Ted Byers wrote:
Please consider the following statement (it becomes
obvious if you remember the important thing about the
table is that it has columns for each of stock_id,
price_date, and price).
(SELECT * FROM stockprices WHERE stock_id = 1 ORDER BY
price_date DESC LIMIT 1)
UNION
(SELECT * FROM (SELECT * FROM stockprices WHERE
stock_id = 1 ORDER BY price_date DESC LIMIT 22) AS T2
ORDER BY T2.price_date ASC LIMIT 1)
UNION
(SELECT * FROM (SELECT * FROM stockprices WHERE
stock_id = 1 ORDER BY price_date DESC LIMIT 66) AS T3
ORDER BY T3.price_date ASC LIMIT 1)
UNION
(SELECT * FROM (SELECT * FROM stockprices WHERE
stock_id = 1 ORDER BY price_date DESC LIMIT 132) AS T4
ORDER BY T4.price_date ASC LIMIT 1)
UNION
(SELECT * FROM (SELECT * FROM stockprices WHERE
stock_id = 1 ORDER BY price_date DESC LIMIT 264) AS T5
ORDER BY T5.price_date ASC LIMIT 1);
This statement works flawlessly, and is blindingly
fast relative to everything else I have tried. But I
am stuck.
I would have these subselects as -
UNION
(SELECT * FROM stockprices WHERE
stock_id = 1 ORDER BY price_date DESC LIMIT 1 OFFSET 264)
I would expect that to give the same result but make the query plan a
bit simpler and quicker using less memory.

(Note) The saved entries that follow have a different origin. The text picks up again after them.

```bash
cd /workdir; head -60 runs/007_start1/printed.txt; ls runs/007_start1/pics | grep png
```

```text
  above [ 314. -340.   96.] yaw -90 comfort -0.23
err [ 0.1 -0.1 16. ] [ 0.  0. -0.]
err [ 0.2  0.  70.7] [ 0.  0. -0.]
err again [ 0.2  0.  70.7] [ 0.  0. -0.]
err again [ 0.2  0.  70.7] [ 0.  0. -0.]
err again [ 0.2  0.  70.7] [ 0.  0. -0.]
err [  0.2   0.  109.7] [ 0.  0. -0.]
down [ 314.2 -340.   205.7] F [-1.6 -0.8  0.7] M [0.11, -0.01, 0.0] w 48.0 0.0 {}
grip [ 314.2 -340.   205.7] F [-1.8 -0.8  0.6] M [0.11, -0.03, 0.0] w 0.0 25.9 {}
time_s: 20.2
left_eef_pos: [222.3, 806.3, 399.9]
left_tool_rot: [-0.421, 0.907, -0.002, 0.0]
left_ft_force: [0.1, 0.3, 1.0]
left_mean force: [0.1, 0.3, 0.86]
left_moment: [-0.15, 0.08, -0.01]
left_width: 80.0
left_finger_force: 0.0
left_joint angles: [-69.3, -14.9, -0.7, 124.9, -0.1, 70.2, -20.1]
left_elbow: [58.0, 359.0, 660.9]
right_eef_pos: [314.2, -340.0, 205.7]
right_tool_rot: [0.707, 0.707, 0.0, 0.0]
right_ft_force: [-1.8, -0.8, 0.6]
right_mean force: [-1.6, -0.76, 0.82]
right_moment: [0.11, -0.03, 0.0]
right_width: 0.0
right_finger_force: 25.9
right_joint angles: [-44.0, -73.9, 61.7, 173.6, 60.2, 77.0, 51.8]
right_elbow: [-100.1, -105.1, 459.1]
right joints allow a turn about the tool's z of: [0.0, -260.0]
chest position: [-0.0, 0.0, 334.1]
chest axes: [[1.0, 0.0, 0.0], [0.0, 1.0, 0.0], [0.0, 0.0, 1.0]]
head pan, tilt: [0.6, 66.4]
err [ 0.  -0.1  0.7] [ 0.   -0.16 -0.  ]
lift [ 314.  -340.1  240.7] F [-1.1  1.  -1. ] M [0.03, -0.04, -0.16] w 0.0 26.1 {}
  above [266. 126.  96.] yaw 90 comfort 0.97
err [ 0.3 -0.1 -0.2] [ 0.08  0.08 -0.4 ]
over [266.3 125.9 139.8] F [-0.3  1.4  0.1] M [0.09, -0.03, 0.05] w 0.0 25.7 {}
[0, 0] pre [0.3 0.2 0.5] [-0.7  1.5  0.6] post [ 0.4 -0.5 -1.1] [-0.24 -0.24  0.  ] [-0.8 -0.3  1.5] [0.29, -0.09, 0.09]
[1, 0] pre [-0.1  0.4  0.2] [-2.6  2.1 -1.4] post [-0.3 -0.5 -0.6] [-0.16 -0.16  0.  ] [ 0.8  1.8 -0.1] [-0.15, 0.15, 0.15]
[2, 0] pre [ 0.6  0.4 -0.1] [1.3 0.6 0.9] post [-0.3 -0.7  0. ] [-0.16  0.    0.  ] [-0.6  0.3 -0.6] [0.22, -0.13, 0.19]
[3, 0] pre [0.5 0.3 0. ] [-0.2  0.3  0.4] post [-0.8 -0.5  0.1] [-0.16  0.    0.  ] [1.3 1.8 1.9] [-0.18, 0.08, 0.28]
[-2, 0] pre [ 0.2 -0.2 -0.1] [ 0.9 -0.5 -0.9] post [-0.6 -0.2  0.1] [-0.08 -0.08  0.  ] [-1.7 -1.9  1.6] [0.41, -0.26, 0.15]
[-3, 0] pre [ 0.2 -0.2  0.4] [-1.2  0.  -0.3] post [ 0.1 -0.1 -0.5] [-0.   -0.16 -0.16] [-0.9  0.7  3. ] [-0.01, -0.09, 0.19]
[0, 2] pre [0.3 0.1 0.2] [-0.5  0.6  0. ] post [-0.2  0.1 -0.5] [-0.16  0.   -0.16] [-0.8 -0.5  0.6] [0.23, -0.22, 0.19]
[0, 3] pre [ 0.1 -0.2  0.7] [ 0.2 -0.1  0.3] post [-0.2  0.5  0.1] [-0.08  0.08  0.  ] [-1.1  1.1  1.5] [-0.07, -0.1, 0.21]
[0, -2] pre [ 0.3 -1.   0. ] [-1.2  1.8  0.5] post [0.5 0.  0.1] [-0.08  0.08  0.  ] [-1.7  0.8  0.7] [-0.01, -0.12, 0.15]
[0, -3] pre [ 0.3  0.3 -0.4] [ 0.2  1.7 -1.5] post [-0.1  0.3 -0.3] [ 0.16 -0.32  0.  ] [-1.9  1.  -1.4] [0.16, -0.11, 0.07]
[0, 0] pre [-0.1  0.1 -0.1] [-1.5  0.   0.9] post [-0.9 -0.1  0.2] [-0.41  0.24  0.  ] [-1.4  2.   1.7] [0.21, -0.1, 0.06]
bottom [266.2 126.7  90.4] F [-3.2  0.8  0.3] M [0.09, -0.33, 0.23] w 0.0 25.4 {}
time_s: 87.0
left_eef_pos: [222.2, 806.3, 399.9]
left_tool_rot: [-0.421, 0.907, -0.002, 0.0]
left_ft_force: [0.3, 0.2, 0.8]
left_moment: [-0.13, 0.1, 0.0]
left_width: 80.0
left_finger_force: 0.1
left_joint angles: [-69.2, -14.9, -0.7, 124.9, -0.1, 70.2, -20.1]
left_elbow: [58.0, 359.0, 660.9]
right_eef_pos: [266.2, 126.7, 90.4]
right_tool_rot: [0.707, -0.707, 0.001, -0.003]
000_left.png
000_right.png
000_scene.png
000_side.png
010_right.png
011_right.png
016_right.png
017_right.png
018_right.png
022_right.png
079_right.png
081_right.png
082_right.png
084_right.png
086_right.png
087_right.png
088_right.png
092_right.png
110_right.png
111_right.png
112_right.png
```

First, while this statement gets me the correct data,
I need to obtain a single record with stock_id,
current price (that obtained from the first select
statement in the union, and each of the prices
returned by the subsequent select statements as a the
current price minus the price at the previous date,
and the result divided by the price at the previous
date, expressed as a percentage. I do not yet know
how to do this using SQL (it would be trivial if I
exported the data to Java or C++ - but it isn't clear
how to do it within SQL).
I haven't tested this but I would start with -
CREATE VIEW stock_price_combined AS
SELECT
stock_id
, (SELECT stock_price FROM stockprices WHERE stock_id = OT.stock_id
ORDER BY price_date DESC LIMIT 1) as orig_price
, (SELECT stock_price FROM stockprices WHERE stock_id = OT.stock_id
ORDER BY price_date DESC LIMIT 1 OFFSET 22) as price_two
, (SELECT stock_price FROM stockprices WHERE stock_id = OT.stock_id
ORDER BY price_date DESC LIMIT 1 OFFSET 66) as price_three
, (SELECT stock_price FROM stockprices WHERE stock_id = OT.stock_id
ORDER BY price_date DESC LIMIT 1 OFFSET 132) as price_four
, (SELECT stock_price FROM stockprices WHERE stock_id = OT.stock_id
ORDER BY price_date DESC LIMIT 1 OFFSET 264) as price_five
FROM stock_prices OT;
Then you can -
SELECT
orig_price
, (orig_price - price_two) as price_increase
, ((orig_price - price_two)/price_two) as percentile
...
...
FROM stock_price_combined
WHERE stock_id in (SELECT stock_id FROM someTable WHERE ...)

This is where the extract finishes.